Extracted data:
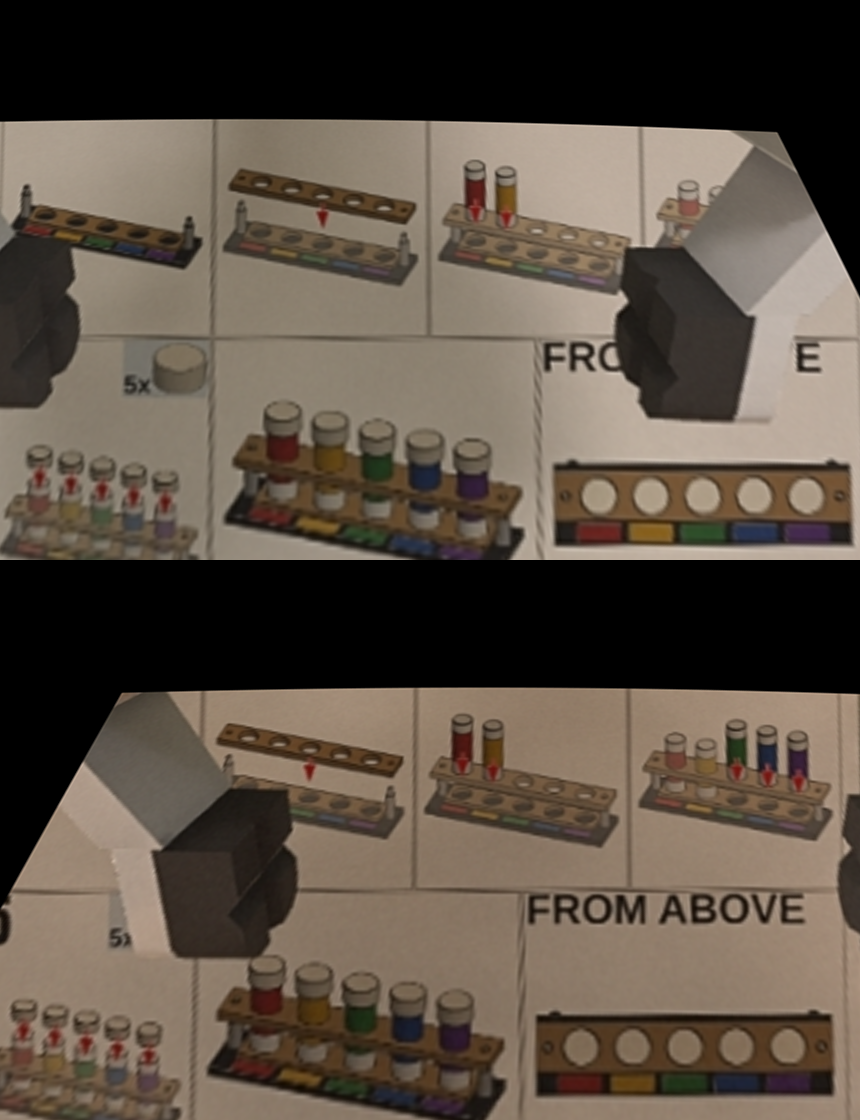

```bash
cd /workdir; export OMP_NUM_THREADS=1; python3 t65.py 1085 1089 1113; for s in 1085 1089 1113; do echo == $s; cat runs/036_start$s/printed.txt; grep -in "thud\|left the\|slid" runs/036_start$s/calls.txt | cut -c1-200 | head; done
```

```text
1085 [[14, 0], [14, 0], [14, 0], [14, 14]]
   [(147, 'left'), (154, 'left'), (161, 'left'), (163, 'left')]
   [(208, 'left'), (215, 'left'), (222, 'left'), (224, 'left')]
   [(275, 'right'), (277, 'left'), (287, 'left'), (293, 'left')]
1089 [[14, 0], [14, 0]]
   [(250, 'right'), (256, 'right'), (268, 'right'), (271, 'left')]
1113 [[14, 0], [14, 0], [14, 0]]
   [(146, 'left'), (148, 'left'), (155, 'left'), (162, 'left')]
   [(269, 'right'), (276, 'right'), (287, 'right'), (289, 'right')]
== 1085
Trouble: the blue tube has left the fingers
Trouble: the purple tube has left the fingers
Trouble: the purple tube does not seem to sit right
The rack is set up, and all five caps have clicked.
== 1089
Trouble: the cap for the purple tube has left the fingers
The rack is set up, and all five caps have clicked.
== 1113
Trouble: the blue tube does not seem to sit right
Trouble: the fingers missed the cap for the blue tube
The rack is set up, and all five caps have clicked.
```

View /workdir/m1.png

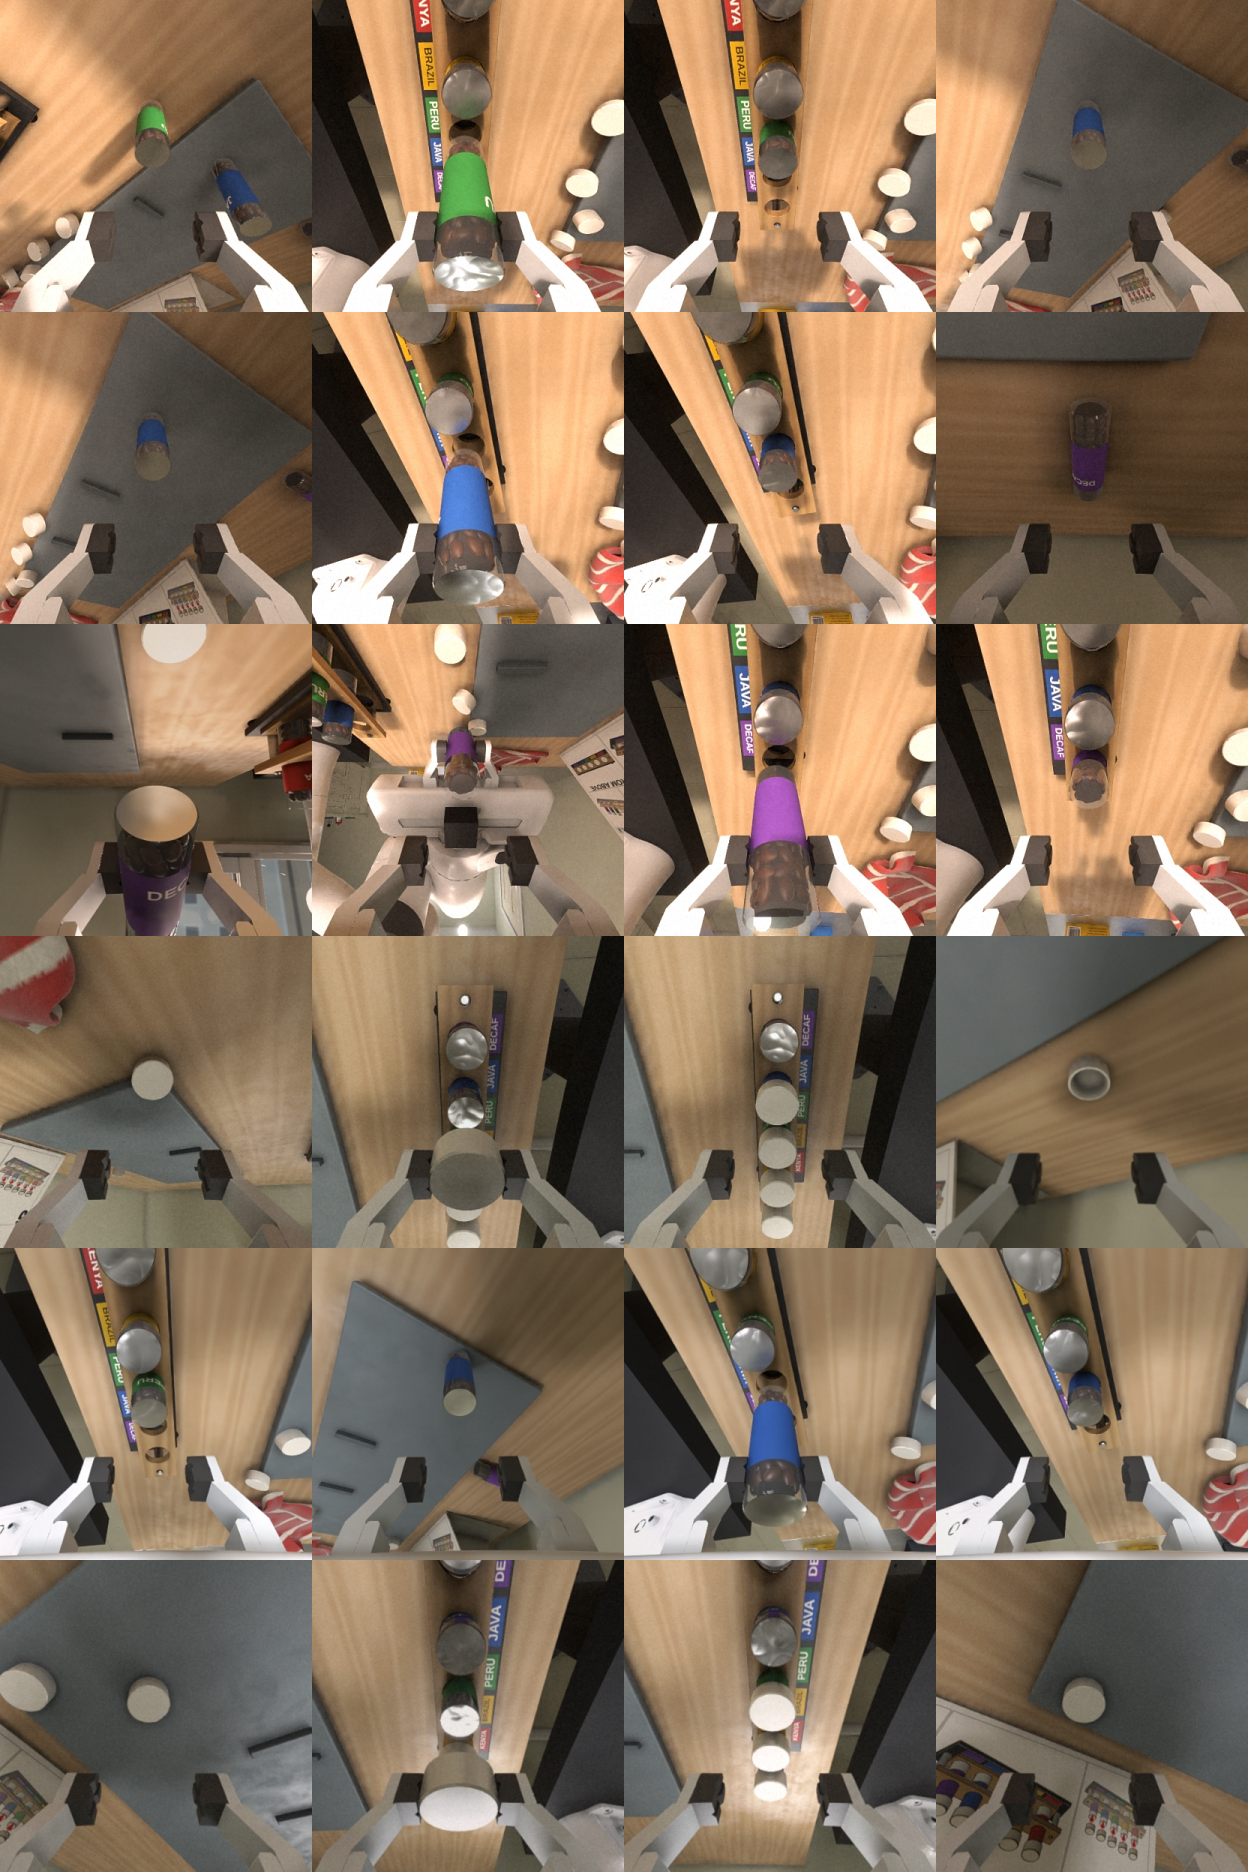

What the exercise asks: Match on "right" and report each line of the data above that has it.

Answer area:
   [(275, 'right'), (277, 'left'), (287, 'left'), (293, 'left')]
   [(250, 'right'), (256, 'right'), (268, 'right'), (271, 'left')]
   [(269, 'right'), (276, 'right'), (287, 'right'), (289, 'right')]
Trouble: the purple tube does not seem to sit right
Trouble: the blue tube does not seem to sit right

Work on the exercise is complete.